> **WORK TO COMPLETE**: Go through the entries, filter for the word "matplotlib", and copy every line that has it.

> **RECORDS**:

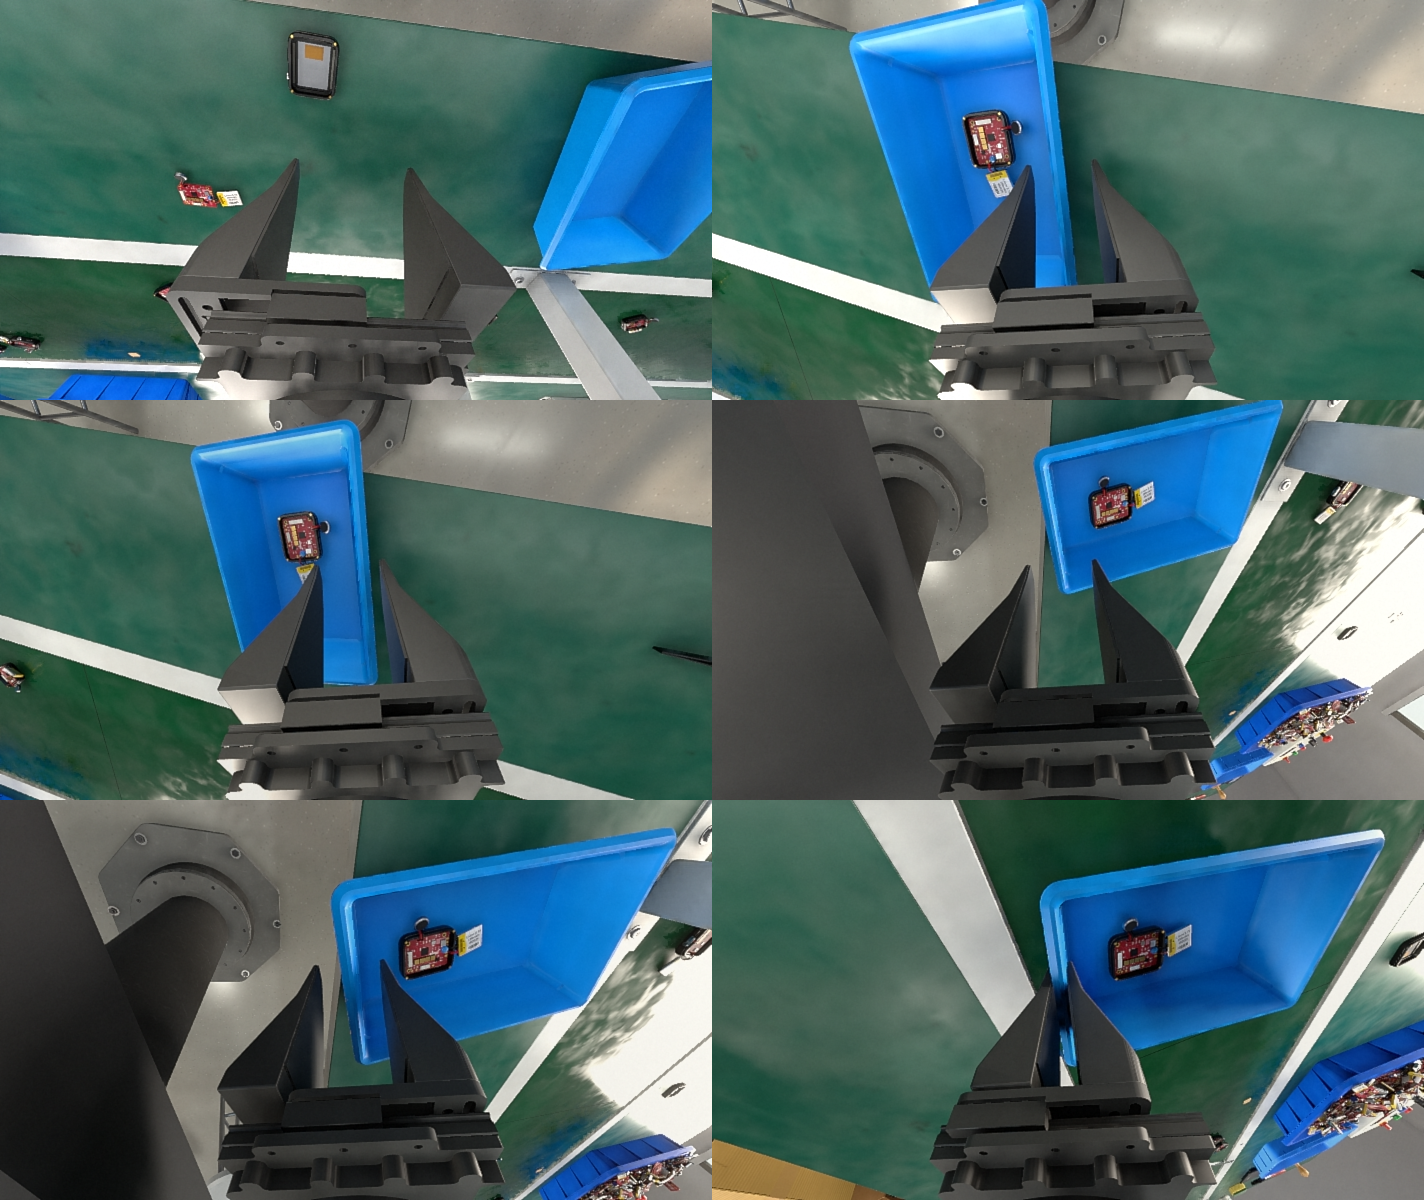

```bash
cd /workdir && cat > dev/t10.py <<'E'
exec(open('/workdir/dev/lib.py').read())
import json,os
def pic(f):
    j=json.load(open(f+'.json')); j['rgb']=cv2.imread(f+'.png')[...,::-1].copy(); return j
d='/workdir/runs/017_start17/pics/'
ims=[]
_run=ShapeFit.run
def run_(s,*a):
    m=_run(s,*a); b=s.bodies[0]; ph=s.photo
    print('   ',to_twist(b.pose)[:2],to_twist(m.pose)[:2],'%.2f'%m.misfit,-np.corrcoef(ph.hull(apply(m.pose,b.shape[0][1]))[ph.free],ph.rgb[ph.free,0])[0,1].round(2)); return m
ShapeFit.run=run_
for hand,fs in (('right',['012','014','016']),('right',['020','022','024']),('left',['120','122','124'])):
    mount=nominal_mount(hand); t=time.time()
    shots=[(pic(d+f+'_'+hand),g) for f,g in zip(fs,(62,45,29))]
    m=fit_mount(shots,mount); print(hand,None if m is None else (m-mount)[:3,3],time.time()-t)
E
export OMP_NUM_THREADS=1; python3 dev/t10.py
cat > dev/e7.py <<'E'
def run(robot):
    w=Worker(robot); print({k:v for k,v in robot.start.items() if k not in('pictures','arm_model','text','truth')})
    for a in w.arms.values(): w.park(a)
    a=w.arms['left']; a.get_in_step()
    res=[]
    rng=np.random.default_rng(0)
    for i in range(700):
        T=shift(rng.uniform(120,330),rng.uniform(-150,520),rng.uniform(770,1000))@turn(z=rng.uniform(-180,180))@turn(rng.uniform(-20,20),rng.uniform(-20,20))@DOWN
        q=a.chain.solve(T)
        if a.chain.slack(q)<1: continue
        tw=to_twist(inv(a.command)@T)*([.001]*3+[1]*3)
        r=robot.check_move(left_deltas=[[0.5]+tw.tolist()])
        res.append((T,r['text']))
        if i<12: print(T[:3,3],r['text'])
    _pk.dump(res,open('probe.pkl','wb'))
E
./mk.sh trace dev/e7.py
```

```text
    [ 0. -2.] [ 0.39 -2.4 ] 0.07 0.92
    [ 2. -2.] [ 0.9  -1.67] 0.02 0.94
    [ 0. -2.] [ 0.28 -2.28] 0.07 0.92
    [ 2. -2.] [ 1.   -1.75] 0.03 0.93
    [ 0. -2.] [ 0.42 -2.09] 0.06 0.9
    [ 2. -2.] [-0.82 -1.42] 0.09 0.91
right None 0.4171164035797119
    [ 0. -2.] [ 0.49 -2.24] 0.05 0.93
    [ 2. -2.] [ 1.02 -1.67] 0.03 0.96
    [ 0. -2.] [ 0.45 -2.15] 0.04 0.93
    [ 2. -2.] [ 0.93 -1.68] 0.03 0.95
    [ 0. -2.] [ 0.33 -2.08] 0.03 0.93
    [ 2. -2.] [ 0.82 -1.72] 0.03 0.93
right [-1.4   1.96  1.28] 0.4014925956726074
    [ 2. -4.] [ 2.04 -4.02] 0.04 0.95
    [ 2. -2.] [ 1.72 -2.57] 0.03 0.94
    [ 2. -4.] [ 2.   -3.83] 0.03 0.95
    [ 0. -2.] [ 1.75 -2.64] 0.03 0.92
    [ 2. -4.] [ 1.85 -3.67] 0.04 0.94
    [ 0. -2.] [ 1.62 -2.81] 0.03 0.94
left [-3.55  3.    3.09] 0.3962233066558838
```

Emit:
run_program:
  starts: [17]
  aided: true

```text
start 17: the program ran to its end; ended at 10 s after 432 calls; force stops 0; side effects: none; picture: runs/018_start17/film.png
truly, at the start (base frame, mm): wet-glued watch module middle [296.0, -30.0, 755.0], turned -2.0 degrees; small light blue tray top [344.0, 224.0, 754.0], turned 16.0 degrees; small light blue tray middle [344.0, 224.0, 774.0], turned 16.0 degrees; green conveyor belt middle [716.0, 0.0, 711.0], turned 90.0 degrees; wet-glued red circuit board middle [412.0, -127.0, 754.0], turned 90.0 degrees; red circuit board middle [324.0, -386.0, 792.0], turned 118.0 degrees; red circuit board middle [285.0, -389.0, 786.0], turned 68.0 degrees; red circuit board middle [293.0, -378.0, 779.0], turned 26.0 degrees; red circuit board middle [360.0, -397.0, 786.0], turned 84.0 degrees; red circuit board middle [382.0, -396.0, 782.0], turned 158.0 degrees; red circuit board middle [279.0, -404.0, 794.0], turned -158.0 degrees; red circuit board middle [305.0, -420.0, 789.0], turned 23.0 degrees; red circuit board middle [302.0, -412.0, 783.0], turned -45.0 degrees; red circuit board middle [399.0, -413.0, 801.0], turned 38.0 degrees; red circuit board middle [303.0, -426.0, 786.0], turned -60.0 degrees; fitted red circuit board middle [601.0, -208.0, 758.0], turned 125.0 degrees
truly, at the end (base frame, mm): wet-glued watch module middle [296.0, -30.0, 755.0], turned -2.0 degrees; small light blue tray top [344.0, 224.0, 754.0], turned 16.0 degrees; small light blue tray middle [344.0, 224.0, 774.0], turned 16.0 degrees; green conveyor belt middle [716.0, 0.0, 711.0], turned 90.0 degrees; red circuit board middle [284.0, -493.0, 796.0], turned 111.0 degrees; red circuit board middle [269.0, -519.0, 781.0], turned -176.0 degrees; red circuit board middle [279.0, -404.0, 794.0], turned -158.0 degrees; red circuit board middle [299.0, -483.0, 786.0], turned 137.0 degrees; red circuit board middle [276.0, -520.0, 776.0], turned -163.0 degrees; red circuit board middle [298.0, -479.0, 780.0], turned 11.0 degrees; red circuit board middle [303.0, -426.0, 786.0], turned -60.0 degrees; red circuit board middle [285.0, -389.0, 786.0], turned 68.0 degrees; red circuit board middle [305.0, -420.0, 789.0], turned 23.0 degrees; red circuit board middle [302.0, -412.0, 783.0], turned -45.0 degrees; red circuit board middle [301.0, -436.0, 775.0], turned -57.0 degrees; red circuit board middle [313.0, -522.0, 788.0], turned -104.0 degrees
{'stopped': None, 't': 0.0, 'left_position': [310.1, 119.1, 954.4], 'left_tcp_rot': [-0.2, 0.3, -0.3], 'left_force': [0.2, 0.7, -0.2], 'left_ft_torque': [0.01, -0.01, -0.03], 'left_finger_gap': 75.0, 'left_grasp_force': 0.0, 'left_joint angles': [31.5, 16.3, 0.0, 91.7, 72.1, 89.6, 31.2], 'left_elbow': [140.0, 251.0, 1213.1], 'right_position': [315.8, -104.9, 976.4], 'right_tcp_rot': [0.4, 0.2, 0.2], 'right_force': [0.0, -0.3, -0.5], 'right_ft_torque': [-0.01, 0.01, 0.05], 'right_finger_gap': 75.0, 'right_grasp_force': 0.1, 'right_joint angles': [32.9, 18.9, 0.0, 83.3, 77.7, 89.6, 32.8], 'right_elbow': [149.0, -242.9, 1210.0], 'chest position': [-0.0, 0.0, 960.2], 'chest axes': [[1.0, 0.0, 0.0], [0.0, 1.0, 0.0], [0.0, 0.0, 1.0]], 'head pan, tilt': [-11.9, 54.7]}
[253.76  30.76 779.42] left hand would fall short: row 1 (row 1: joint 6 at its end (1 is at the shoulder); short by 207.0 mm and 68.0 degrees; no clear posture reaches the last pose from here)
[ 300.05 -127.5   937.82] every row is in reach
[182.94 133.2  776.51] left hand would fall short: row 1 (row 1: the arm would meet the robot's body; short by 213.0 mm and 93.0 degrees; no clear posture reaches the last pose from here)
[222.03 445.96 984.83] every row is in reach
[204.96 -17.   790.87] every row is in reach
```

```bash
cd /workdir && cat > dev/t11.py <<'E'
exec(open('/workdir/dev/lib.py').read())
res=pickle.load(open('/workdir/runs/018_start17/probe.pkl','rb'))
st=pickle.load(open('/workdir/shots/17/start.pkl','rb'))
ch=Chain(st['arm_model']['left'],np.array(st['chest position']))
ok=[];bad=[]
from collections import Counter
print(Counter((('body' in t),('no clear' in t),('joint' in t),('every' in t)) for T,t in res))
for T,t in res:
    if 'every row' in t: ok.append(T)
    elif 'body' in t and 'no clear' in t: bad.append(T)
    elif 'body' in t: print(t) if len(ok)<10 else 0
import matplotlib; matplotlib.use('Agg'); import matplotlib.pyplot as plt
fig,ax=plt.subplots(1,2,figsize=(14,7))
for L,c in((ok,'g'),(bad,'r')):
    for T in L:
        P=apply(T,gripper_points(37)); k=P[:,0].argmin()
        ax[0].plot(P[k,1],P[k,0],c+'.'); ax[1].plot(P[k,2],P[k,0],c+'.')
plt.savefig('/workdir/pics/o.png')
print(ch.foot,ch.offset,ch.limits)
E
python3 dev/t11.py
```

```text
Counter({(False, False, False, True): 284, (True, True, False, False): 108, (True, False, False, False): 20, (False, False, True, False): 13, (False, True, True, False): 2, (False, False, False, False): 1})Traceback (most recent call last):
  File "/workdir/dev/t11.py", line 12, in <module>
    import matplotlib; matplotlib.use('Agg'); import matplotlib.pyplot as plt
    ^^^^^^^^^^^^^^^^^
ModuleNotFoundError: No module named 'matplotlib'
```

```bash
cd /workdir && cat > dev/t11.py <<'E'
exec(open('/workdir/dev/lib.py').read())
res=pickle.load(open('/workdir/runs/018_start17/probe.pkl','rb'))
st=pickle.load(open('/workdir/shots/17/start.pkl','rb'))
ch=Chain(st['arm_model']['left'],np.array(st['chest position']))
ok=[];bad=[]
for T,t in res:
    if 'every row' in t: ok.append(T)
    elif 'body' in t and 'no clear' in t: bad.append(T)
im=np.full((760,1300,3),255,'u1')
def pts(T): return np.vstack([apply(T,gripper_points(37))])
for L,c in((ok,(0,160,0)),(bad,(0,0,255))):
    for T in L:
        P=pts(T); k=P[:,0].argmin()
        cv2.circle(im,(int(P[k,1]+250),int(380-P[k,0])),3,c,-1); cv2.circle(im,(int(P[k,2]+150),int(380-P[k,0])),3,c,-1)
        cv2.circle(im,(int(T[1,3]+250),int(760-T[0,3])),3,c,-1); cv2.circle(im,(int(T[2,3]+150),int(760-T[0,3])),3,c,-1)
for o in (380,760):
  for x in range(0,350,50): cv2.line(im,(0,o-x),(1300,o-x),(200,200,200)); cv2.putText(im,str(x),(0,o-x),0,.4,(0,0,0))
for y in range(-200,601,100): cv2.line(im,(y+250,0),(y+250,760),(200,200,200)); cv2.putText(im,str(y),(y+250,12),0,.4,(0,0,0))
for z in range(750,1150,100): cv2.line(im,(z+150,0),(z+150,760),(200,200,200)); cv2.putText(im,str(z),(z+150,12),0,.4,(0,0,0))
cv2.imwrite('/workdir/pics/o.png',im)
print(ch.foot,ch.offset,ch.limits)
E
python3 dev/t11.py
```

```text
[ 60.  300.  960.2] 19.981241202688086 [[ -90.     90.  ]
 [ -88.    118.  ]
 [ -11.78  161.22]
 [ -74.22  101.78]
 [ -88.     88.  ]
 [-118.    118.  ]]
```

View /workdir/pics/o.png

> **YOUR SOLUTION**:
import matplotlib; matplotlib.use('Agg'); import matplotlib.pyplot as plt
    import matplotlib; matplotlib.use('Agg'); import matplotlib.pyplot as plt
ModuleNotFoundError: No module named 'matplotlib'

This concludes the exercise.